The mission of a U.S. diplomat in the Foreign Service is to promote peace, support prosperity, and protect American citizens while advancing the interests of the U.S. abroad. I’ll do economic diplomacy, advocating on behalf of US companies and US interests. My policy portfolio will probably include areas like trade treaties, energy policy, health, science, and technology policy, and other random bilateral and multilateral policy areas that don’t fit cleanly into other categories.

If you want to read a bunch of stories about exactly what US Diplomats do, check out America’s Other Army: https://amzn.to/2vcTEXK. Another really good, systematic approach to the topic can be read here: https://amzn.to/2VrFTjQ. If you want the movie version, see this recent documentary: https://www.youtube.com/watch?v=QK_yRCrwp04. If blogs are your thing, here are a bunch of them: http://afsa.org/foreign-service-blogs.

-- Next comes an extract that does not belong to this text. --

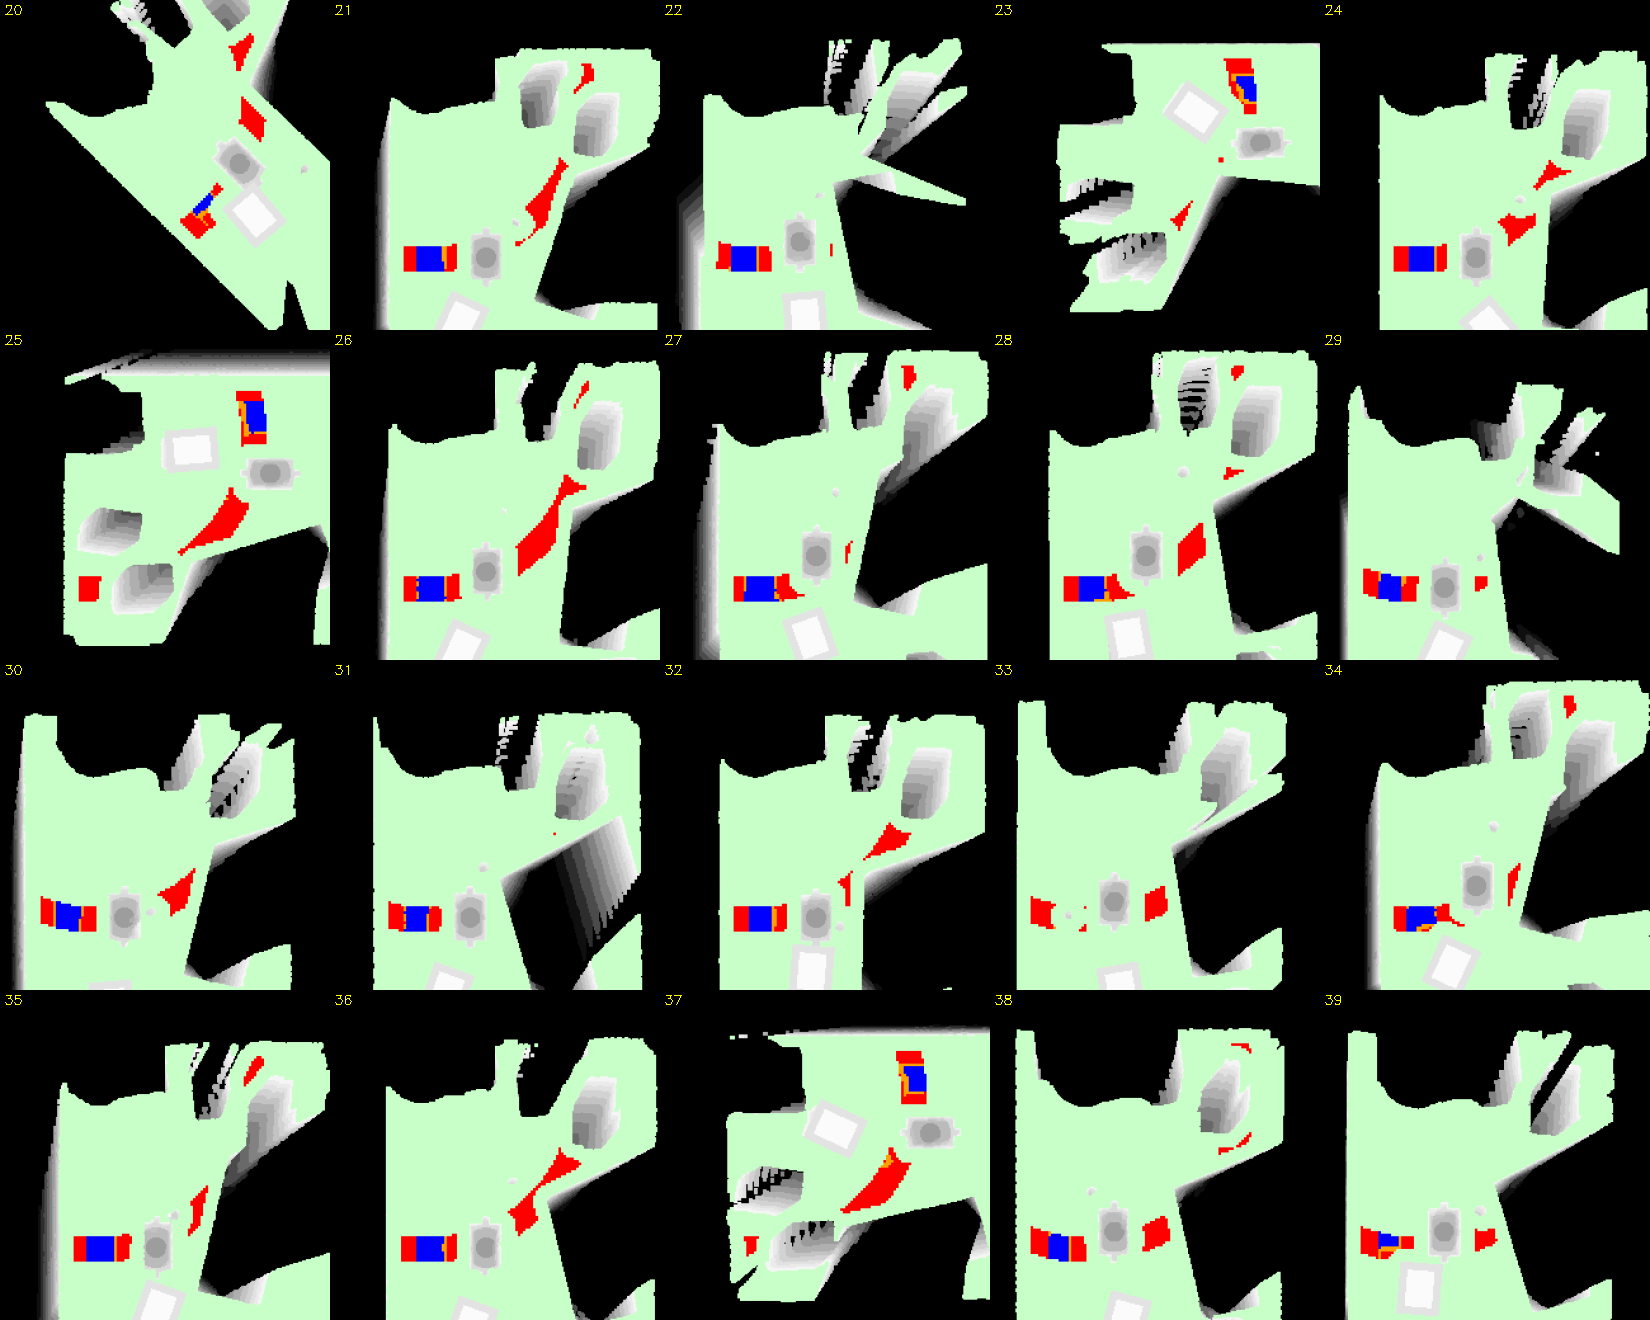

We’ll be wrapping up everything in our lives in California over the next three weeks. We are selling a LOT of stuff (including two vehicles) at several garage sales and online. In the meantime, we’re also trying to connect with many of the people we love and see in our California lives. If you’re in Central California, we’d be happy to hang out (if time permits). If we don’t see you, it’s only because time is finite, while our love for you is less so.

Thanks to those of you who have supported us on this journey so far! We began the application process in 2013, so your patience with us has been long.

Prayers, of course, are appreciated!